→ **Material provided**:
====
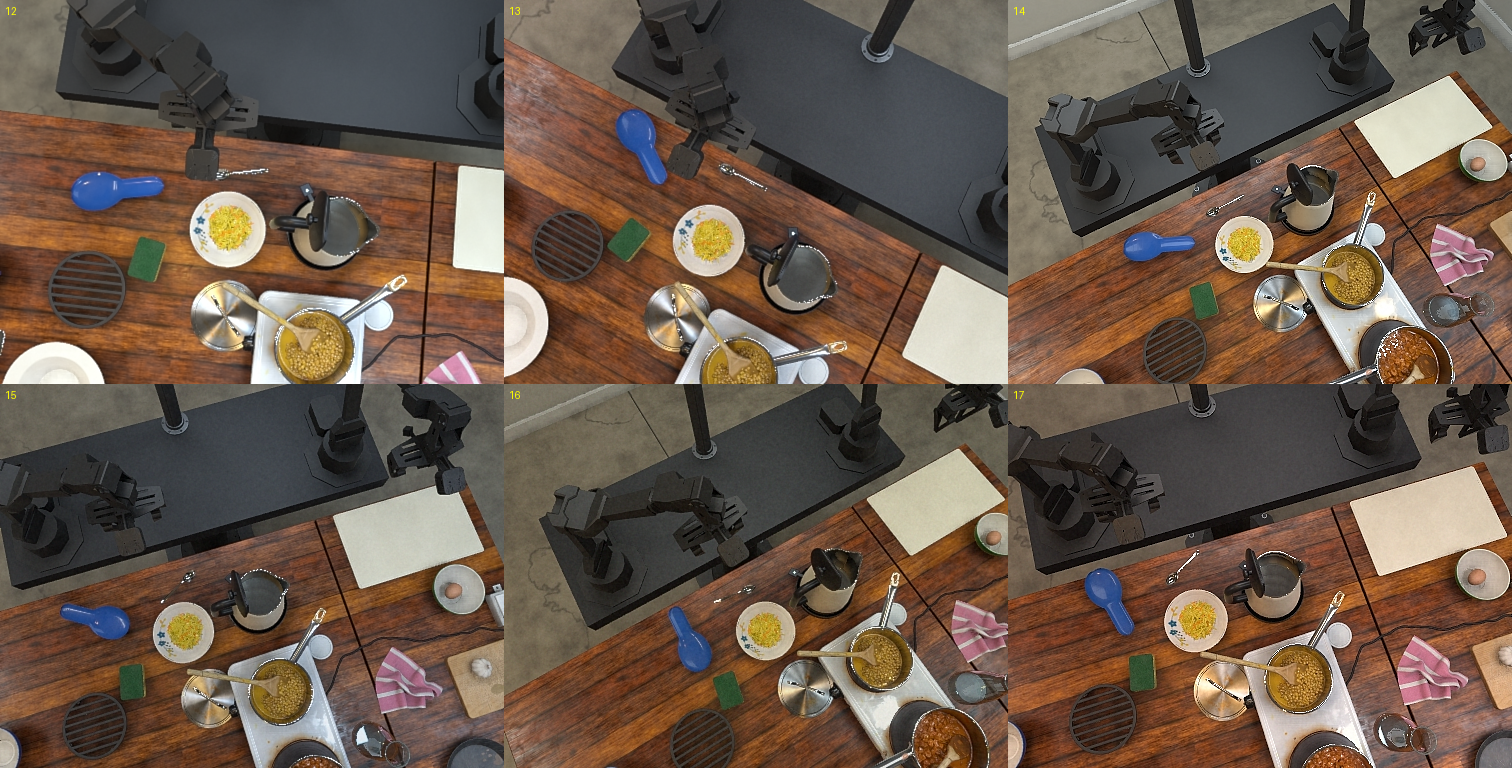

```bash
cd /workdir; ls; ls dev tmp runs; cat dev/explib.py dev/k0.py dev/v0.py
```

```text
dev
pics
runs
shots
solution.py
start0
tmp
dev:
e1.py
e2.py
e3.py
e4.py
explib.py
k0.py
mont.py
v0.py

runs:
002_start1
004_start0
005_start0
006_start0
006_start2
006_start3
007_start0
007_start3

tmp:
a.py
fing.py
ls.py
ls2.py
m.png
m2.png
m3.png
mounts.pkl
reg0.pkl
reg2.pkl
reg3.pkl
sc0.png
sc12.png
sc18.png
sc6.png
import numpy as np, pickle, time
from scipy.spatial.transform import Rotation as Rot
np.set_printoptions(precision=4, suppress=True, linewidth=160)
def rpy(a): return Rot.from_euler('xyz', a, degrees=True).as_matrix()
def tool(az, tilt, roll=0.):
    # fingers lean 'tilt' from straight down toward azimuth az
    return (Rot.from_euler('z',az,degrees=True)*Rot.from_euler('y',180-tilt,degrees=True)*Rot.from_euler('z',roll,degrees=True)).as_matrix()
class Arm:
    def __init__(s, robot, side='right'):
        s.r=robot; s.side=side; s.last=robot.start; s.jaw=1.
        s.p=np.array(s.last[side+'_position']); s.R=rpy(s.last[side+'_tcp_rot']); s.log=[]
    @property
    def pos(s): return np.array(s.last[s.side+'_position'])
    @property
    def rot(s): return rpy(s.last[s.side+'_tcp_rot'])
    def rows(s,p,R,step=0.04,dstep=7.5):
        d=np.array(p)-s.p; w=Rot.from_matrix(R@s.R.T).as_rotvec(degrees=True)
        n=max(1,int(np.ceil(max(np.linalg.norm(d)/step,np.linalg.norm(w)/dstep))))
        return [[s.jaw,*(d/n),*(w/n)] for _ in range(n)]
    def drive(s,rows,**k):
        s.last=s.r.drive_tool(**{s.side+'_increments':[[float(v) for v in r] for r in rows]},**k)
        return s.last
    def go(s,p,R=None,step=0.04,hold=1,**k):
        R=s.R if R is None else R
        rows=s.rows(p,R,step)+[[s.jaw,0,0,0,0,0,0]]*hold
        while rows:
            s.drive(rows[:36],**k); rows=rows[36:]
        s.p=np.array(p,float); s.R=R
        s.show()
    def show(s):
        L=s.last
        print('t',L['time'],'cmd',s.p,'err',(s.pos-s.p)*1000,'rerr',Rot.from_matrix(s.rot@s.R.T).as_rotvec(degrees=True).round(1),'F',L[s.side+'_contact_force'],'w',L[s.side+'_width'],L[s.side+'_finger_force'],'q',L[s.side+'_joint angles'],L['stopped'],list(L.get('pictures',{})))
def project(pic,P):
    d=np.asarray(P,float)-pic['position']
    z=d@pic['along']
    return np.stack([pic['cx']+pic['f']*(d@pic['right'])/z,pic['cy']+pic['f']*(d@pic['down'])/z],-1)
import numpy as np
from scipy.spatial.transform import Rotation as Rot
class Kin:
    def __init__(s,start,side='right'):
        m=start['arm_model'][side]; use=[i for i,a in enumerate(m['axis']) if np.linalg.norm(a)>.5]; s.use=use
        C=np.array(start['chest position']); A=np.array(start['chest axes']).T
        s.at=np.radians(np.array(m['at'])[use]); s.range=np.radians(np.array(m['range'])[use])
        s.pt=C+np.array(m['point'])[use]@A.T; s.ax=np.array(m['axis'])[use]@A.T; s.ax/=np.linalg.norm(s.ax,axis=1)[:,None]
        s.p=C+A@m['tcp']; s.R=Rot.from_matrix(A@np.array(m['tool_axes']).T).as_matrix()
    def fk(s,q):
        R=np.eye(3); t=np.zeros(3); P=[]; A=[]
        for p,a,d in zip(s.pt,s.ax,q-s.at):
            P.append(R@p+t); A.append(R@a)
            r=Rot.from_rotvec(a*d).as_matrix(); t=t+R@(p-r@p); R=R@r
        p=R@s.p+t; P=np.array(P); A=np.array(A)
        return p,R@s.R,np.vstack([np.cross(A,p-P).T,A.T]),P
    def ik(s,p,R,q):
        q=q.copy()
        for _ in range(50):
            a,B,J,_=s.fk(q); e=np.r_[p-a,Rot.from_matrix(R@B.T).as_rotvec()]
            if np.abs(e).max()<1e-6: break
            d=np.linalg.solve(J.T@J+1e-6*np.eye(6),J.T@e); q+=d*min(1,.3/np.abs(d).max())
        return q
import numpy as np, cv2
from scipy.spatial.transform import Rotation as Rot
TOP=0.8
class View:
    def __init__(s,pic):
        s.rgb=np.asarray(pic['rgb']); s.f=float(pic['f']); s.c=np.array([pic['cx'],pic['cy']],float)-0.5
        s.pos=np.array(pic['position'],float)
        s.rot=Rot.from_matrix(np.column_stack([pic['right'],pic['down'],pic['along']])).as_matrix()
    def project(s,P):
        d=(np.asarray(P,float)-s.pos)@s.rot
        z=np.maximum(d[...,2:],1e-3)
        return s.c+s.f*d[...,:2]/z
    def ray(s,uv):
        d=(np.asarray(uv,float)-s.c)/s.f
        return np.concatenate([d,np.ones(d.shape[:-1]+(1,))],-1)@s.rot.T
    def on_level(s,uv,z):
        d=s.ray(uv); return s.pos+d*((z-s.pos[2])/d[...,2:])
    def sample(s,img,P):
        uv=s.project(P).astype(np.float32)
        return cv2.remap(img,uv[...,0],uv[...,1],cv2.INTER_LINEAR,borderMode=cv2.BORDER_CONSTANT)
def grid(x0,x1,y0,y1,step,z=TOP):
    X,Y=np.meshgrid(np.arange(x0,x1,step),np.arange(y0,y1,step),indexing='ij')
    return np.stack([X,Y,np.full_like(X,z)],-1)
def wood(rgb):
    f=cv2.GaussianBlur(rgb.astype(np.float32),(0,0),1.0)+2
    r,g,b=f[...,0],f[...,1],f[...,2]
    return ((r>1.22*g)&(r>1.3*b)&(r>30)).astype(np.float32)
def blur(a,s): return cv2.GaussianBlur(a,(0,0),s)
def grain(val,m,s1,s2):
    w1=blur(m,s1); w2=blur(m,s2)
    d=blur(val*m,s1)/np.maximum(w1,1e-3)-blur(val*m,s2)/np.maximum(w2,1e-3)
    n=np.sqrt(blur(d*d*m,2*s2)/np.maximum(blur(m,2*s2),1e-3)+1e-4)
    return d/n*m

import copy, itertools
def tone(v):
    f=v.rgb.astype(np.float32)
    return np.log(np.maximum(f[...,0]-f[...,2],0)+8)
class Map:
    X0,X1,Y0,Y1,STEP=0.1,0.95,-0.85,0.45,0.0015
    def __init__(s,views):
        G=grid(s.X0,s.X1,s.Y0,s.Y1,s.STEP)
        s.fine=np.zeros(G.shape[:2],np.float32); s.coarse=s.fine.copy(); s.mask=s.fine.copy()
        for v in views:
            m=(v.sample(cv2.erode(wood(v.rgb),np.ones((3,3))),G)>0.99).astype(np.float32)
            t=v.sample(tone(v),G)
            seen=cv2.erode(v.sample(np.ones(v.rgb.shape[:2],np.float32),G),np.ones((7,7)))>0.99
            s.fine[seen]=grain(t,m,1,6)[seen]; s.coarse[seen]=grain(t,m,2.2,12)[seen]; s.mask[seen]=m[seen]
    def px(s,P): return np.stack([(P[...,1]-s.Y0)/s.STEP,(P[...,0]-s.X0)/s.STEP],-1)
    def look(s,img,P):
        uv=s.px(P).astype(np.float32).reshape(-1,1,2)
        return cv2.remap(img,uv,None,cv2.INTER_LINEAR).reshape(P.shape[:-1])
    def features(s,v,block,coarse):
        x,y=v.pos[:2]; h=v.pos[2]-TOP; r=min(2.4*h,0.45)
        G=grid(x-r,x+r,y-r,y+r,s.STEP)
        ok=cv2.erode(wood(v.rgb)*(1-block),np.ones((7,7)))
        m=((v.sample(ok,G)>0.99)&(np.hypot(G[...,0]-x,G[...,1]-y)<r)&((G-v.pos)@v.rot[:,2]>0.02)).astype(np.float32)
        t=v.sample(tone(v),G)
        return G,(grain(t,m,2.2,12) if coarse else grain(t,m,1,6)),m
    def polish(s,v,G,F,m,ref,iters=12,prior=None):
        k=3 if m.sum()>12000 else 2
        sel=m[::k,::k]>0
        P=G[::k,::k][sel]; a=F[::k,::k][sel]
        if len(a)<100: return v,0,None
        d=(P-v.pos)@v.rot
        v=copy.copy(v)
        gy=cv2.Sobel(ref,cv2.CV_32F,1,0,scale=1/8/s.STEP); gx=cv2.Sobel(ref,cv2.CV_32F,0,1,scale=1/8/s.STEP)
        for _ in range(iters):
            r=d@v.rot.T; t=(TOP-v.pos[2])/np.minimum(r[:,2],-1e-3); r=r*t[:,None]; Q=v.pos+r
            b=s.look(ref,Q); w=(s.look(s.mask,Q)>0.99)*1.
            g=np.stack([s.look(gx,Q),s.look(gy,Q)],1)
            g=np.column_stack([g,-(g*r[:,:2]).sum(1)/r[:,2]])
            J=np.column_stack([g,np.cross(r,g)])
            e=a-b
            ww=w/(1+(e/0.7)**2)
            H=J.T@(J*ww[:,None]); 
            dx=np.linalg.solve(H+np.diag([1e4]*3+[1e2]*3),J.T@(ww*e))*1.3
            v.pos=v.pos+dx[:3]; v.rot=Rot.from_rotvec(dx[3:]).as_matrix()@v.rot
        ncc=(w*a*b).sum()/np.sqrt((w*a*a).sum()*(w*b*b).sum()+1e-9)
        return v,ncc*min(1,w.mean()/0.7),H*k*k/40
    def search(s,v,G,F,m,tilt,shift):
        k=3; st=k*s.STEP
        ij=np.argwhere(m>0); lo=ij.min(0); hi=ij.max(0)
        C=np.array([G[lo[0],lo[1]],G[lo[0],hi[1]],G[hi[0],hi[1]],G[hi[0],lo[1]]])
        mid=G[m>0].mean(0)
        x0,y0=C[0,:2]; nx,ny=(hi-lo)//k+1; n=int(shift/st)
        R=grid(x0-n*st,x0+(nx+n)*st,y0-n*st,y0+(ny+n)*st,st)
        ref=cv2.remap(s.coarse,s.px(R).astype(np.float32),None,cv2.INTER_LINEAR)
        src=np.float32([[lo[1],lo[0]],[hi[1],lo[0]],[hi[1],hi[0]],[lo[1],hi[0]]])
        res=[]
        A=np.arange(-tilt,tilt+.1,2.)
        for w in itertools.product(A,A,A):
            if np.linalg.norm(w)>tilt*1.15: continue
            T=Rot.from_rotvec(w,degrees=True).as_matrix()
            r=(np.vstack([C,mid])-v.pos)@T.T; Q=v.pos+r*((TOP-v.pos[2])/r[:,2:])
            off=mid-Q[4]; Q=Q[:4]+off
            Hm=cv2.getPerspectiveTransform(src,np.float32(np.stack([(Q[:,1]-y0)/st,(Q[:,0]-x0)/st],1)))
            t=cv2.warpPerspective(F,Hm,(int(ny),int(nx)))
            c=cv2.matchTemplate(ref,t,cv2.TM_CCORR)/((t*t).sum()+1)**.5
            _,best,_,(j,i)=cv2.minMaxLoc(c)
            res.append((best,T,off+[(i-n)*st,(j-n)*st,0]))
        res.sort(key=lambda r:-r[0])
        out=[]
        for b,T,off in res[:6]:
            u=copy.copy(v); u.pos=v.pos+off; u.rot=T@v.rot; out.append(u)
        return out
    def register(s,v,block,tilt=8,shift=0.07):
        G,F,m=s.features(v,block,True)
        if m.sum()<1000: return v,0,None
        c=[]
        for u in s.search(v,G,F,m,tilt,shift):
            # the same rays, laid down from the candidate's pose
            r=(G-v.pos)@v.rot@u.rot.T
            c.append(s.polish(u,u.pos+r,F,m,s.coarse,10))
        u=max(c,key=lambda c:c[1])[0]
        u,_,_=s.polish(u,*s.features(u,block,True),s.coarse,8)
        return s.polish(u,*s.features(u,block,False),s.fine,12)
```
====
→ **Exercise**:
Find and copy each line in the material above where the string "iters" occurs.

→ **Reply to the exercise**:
    def polish(s,v,G,F,m,ref,iters=12,prior=None):
        for _ in range(iters):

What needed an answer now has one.